Rossini et al. [106] investigated whether combined analysis of EEG power and coherence provide early and reliable discrimination of MCI subjects who will convert to AD after a relatively brief followup. Cortical connectivity using spectral coherence measures and LORETA was evaluated to characterize EEG sources at baseline in 69 MCI cases that were reassessed clinically after about 14 months. At followup, 45 subjects were classified as stable MCI (MCI Stable), whereas the remaining 24 had converted to AD (MCI Converted). Results showed that at baseline, frontoparietal midline coherence as well as delta (temporal), theta (parietal, occipital, and temporal), and low-frequency alpha (central, parietal, occipital, temporal, and limbic) sources were stronger in MCI converted than MCI stable subjects. Cox regression modeling showed low midline coherence, and weak temporal source was associated with 10% annual rate AD conversion, while this rate increased up to 40% and 60% when strong temporal delta source and high midline gamma coherence were observed, respectively. This outcome indicates that quantitative EEG is able to predict with a good approximation MCI progression to AD in the short run.
6. Conclusions
The present paper highlights the use of modern EEG techniques that report assessment of physiological and pathological brain aging. Application of these techniques allows the quantification of the power and functional coupling of resting state EEG rhythms at scalp electrodes and mathematical cortical sources.

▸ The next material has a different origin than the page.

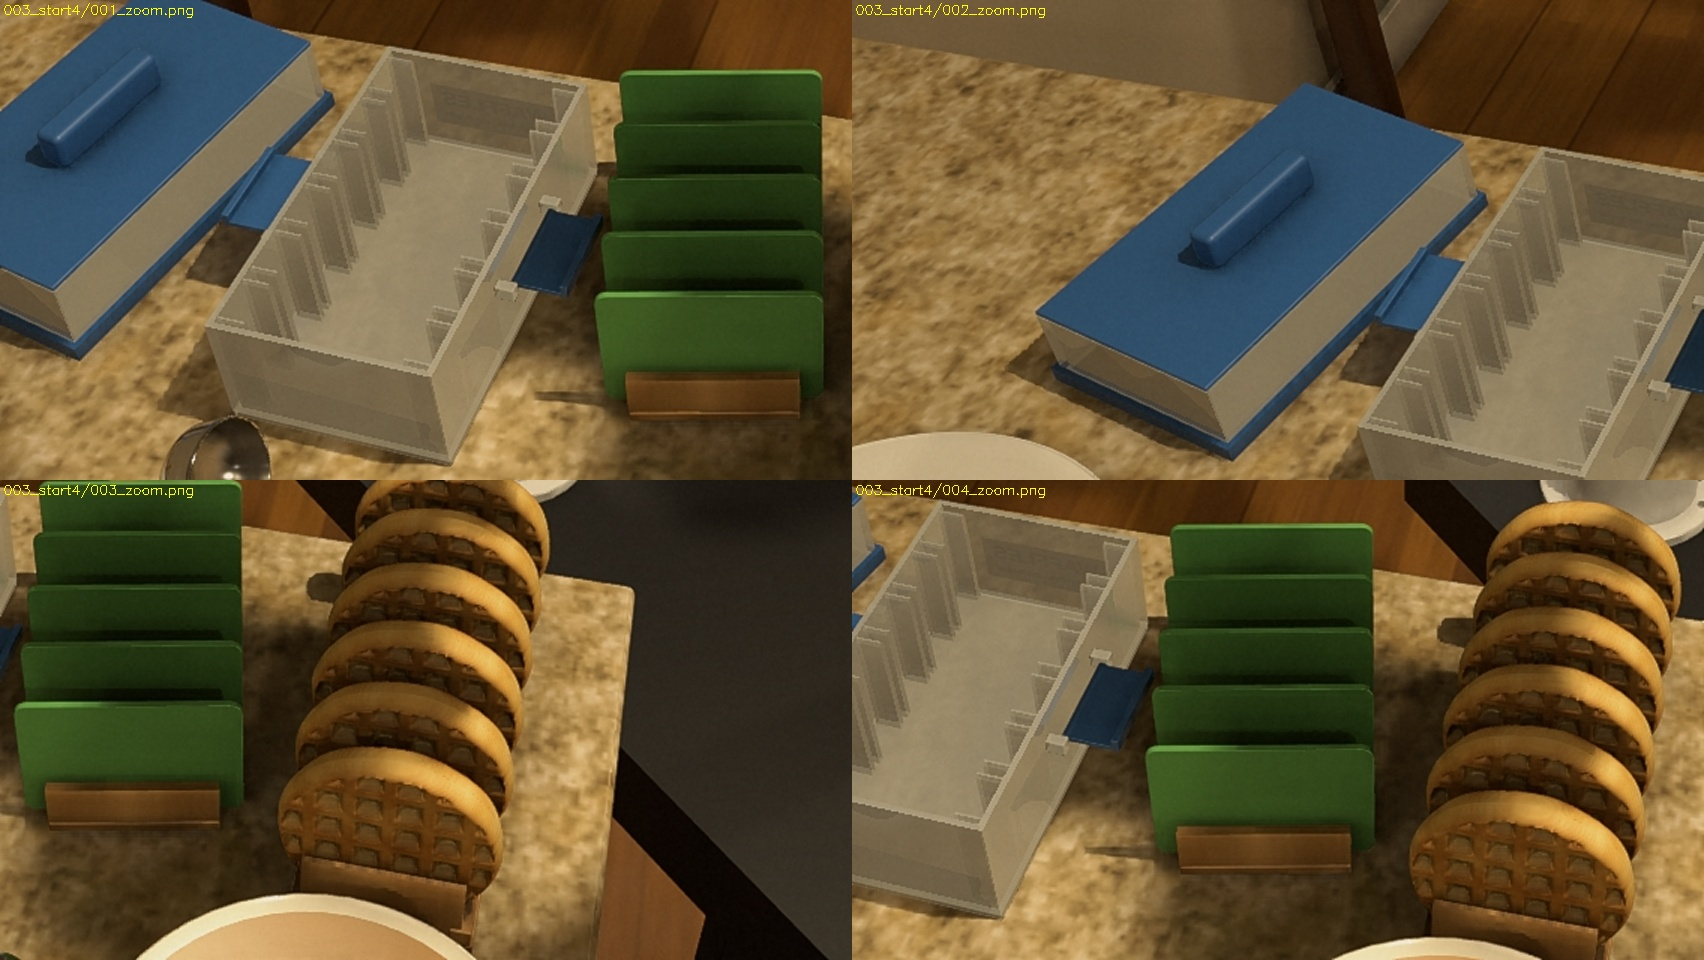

The results reviewed in the present paper suggest that these quantitative indexes of resting state EEG rhythms might reflect neurodegenerative processes along preclinical and clinical stages of AD. Moreover, risk factors including genetic causes correlate with neurophysiological findings to reinforce their causative role in diagnosis and prognosis of pathologic brain aging. Unfortunately, this remarkable literature suffers from the partial lack of integration of various EEG techniques such as analysis of power density and functional coupling (i.e., spectral coherence, and directed transfer function) within a unique frame of goal-directed test for evaluation of physiological brain aging and discrimination from abnormal scenarios heralding neurodegeneration. In the near future, systematic evaluation of AD and other dementing disorders relative to normal aging using refined and integrated EEG techniques will help to coalesce these methodologies and improve diagnostic utility. If this approach can provide clinically useful information at the individual level, such methods should prompt design of an instrument widely available for large-scale population-based screening studies. Future studies should find which are qEEG markers for early diagnosis, prognosis, and monitoring of Alzheimer disease and explore the clinical utility of this methodological approach. The global structural and functional indexes are quick to be automatically computed towards clinical applications.